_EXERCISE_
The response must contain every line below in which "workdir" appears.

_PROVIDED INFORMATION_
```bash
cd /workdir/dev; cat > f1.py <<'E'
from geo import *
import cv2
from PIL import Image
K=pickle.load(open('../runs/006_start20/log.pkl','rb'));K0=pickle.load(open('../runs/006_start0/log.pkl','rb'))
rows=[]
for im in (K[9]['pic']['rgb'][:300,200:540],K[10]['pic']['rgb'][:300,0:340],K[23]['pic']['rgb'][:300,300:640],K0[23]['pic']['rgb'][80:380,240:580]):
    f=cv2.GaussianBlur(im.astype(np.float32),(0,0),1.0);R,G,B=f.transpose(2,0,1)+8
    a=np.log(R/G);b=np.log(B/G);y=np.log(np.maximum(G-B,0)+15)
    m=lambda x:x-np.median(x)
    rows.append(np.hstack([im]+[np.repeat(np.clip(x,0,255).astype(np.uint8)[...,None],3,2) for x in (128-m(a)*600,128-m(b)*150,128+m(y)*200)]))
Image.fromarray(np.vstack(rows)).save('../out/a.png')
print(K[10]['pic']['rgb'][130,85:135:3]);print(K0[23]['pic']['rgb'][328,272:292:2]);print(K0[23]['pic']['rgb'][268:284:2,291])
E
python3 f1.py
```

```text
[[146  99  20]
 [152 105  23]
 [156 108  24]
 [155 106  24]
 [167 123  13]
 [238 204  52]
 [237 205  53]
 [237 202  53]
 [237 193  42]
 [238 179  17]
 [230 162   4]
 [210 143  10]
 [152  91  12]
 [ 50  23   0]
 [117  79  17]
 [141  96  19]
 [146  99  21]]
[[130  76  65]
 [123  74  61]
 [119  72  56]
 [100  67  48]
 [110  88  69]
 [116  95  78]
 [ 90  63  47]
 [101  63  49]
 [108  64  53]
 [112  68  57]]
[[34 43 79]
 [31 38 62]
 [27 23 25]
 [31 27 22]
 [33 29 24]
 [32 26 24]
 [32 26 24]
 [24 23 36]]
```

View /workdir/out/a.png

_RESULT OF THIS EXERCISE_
cd /workdir/dev; cat > f1.py <<'E'
View /workdir/out/a.png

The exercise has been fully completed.